Impedite che i vostri oggetti di vetro si frantumino: una guida pratica per l’uso del riscaldamento a infrarossi
Chiunque abbia lavorato con il vetro conosce bene questa sensazione: stai facendo tutto correttamente, e poi… crack. Un improvviso calo di temperatura o una zona troppo calda possono distruggere l’oggetto in pochi istanti. È frustrante e costoso.
Il problema è legato alle differenze di temperatura all’interno del materiale stesso. Quando una parte del vetro si raffredda o si riscalda più velocemente delle altre, lo stress interno fa sì che l’oggetto si frantumi. Per evitare ciò, è necessario utilizzare un sistema di riscaldamento in grado di tenere il passo con il vetro in tempo reale.
Perché la velocità è fondamentale
Se utilizzate vecchie bobine resistive, state combattendo una battaglia persa in partenza.
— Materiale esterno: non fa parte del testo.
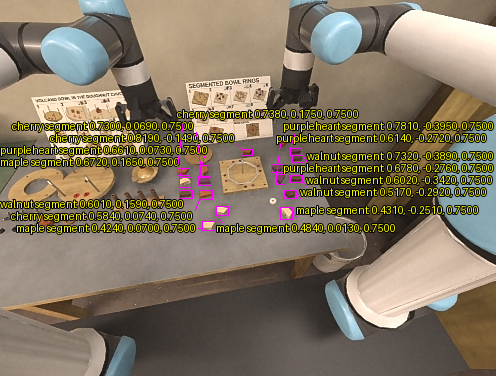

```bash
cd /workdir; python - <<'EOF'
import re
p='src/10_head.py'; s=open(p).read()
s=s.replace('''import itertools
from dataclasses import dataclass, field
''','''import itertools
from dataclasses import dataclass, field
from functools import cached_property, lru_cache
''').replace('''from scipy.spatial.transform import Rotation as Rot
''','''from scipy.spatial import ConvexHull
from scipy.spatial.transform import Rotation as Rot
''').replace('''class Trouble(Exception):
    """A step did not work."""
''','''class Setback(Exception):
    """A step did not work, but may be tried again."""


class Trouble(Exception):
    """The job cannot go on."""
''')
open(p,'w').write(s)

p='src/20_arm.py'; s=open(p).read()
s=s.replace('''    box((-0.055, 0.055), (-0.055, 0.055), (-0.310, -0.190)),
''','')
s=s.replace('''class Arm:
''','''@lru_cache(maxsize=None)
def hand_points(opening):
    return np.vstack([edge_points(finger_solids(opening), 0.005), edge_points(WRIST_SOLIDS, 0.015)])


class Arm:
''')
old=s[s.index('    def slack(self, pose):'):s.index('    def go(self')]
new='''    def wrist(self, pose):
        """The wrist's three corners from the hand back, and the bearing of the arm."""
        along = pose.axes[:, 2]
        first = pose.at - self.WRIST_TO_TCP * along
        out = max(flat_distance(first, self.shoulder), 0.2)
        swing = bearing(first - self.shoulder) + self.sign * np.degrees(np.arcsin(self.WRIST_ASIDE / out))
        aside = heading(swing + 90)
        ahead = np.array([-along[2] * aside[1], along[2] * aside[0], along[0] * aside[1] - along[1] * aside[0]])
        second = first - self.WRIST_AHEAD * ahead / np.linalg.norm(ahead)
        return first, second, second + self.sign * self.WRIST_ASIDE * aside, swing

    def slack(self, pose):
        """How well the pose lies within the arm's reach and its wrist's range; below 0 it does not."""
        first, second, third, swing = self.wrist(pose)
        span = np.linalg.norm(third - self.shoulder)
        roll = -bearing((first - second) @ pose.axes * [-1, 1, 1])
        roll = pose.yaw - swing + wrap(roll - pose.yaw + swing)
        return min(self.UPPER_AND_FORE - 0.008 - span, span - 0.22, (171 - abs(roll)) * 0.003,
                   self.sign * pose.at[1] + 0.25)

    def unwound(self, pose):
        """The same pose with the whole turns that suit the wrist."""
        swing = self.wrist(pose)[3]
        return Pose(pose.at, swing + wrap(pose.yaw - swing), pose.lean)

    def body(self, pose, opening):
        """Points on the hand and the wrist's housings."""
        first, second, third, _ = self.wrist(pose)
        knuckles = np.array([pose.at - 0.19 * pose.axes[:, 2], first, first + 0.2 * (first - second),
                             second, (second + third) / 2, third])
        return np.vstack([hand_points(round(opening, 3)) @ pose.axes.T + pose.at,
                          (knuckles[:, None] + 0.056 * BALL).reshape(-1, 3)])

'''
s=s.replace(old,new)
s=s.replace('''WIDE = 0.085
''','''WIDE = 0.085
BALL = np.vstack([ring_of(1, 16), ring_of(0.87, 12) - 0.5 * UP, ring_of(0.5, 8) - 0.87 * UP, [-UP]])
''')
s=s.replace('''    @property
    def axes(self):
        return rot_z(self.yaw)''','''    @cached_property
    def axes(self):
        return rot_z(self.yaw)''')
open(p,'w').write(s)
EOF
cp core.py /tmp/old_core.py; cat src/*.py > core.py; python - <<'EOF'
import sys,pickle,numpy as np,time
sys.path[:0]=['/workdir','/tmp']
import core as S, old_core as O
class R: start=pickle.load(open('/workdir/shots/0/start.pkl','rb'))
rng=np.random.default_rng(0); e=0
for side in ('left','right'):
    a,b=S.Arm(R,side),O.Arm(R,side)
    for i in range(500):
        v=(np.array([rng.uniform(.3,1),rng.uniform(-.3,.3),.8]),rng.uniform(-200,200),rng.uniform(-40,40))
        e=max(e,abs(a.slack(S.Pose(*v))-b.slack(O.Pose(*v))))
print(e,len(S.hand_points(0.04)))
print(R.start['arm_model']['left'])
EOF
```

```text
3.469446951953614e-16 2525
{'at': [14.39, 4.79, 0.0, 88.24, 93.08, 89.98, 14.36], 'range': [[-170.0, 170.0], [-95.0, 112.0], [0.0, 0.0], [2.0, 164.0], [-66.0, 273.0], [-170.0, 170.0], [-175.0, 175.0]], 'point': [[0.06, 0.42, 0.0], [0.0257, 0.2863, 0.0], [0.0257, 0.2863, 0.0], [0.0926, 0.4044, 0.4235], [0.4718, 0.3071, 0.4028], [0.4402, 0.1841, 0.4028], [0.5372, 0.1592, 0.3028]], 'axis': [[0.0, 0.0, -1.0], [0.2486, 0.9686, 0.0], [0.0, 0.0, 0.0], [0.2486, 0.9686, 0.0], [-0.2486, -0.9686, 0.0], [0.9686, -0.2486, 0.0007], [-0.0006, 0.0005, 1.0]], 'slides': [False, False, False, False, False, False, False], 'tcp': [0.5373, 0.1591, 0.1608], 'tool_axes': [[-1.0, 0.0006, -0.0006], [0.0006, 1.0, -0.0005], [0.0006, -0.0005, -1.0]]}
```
Queste bobine trattenono il calore per molto tempo, il che impedisce loro di reagire rapidamente.
Ecco perché preferiamo le lampade a infrarossi a onde corte. Queste lampade reagiscono in modo estremamente rapido: basta cambiare la tensione e il calore viene generato quasi immediatamente. In questo modo, potete regolare la temperatura in pochi millisecondi, mantenendo così il materiale nella “zona ideale” in cui rimane stabile.
Gli strumenti necessari
Per far funzionare questo sistema, avrete bisogno di tubi al quarzo ad alta potenza. È necessaria una densità di potenza sufficiente per riscaldare rapidamente la superficie del vetro, prima che il nucleo del tubo abbia il tempo di raffreddarsi.
Ma ecco un consiglio importante: non basta semplicemente collegare questi tubi alla rete elettrica. Avrete bisogno di controller SCR per gestire i cambiamenti di tensione rapidi. Inoltre, fate attenzione all’alloggiamento dei tubi: se inserite tubi ad alta potenza in uno spazio troppo piccolo, il calore riflessivo può essere devastante. Se non scegliete ventilatori adeguati per il raffreddamento, i connettori delle lampade potrebbero fondersi. Non è certo una situazione piacevole.
I compromessi (la verità nuda e cruda)
Niente è perfetto. Il prezzo da pagare per questa risposta rapida è una durata ridotta dei tubi. Poiché questi filamenti devono funzionare a temperature estremamente alte per produrre radiazioni a onde corte, i tubi di quarzo si usurano più velocemente rispetto ai modelli a onde lunghe. È semplicemente la natura della cosa.
Il mio consiglio? Tenete sempre a disposizione dei tubi di ricambio nel posto in cui lavorate. È meglio avere dei tubi di scorta pronti all’uso, piuttosto che dover interrompere il lavoro mentre aspettate la consegna dei nuovi tubi.
E, per l’amor del cielo, utilizzate cavi resistenti al calore. I cavi normali diventano fragili dopo pochi cicli di riscaldamento, e questo rappresenta davvero un problema da evitare.